At least 10 Palestinian children have been shot and wounded by Israeli troops in the past three months while collecting rubble in or near the "buffer zone" created by Israel along the Gaza border, in a low-intensity offensive on the fringes of the blockaded Palestinian territory.
Israeli soldiers are routinely shooting at Gazans well beyond the unmarked boundary of the official 300 metre-wide no-go area, rights groups say.
According to Bassam Masri, head of orthopaedics at the Kamal Odwan hospital in Beit Lahiya in the north of Gaza, about 50 people have been treated for gunshot wounds suffered in or near the buffer zone while collecting rubble in the past three months; about five have been killed.
He estimates that 30% of the injured are boys under 18.
Defence for Children International (DCI) has documented 10 cases of children aged 13 to 17 being shot in a three-month period between 50 and 800 metres from the border.
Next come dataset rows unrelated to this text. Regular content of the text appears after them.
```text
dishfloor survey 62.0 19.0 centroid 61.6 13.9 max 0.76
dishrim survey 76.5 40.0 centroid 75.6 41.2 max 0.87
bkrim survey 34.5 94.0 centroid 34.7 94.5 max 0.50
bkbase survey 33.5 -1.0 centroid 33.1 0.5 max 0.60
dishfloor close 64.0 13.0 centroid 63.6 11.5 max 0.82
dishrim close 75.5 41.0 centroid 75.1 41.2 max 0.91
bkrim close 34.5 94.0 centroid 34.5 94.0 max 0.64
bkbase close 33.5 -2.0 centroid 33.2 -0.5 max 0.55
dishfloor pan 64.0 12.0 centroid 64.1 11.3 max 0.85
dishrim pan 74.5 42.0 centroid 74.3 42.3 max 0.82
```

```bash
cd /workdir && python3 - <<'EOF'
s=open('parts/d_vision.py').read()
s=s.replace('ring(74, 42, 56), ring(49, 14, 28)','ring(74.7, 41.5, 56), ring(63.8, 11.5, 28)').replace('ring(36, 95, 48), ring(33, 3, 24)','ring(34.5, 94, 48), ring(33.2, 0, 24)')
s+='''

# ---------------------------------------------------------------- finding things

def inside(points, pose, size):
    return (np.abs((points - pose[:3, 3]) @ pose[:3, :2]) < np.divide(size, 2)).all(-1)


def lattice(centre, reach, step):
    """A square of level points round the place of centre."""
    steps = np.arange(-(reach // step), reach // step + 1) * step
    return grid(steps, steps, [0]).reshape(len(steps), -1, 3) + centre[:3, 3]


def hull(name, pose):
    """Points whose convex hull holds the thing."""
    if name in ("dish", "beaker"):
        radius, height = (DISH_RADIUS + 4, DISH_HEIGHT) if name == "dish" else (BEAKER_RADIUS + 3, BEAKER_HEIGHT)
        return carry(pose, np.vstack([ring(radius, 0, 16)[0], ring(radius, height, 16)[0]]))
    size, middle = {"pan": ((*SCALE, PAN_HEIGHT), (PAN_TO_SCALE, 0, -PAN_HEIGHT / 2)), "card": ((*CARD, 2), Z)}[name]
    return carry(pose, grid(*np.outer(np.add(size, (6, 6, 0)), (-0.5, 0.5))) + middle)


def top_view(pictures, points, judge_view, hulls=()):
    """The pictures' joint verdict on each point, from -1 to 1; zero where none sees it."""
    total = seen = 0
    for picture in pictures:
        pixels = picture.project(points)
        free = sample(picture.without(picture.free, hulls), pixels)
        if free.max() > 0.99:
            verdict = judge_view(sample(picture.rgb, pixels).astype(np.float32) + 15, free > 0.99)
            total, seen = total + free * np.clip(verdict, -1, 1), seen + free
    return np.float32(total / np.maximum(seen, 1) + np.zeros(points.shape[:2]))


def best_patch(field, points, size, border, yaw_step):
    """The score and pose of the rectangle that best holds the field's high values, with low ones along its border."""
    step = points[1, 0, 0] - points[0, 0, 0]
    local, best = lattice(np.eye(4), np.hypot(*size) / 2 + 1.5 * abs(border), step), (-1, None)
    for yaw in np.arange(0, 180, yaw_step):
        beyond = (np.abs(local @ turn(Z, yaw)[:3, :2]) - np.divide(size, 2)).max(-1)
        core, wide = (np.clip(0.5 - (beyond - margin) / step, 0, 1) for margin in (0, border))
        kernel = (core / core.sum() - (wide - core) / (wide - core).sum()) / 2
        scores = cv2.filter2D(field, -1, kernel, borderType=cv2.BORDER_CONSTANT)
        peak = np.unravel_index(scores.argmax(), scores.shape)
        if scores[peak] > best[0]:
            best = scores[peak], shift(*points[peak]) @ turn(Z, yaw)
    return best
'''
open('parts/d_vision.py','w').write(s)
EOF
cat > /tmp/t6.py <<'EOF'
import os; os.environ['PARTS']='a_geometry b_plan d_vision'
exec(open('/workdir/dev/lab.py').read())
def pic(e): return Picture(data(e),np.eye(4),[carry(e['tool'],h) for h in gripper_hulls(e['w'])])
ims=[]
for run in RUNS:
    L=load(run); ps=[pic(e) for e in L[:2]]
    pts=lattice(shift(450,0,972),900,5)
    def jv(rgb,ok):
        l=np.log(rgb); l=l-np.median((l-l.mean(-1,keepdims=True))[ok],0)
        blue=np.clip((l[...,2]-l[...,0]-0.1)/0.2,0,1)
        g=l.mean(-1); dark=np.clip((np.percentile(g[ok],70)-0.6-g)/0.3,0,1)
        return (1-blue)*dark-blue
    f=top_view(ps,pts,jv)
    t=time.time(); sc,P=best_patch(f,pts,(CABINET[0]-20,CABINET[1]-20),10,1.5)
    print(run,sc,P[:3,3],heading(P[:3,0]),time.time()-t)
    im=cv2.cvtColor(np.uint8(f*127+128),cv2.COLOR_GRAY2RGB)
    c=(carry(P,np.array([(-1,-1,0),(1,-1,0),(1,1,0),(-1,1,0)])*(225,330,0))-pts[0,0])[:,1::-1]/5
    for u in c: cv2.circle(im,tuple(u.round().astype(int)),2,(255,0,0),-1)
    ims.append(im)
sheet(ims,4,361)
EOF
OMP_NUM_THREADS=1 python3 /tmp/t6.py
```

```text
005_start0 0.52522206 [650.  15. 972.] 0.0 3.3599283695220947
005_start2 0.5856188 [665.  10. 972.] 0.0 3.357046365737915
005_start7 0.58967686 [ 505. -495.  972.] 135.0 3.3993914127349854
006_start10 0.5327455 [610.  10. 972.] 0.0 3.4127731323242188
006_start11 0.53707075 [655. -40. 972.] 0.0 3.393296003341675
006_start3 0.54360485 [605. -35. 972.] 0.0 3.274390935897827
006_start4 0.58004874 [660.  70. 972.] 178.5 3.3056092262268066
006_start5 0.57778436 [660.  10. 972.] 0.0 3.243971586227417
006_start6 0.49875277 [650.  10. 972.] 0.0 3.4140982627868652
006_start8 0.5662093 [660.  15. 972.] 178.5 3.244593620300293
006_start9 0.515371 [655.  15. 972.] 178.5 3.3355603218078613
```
Nine were shot in a leg or arm; one was shot in the stomach.
The creation of the no-go area has forced farmers to abandon land and residents to leave homes for fear of coming under fire. Last month a 91-year-old man and two teenage boys were killed while harvesting olives outside the official zone when Israeli troops fired shells. Forty-three goats also died in the attack.
In another case a mother of five was killed by a shell outside her home near the zone in July.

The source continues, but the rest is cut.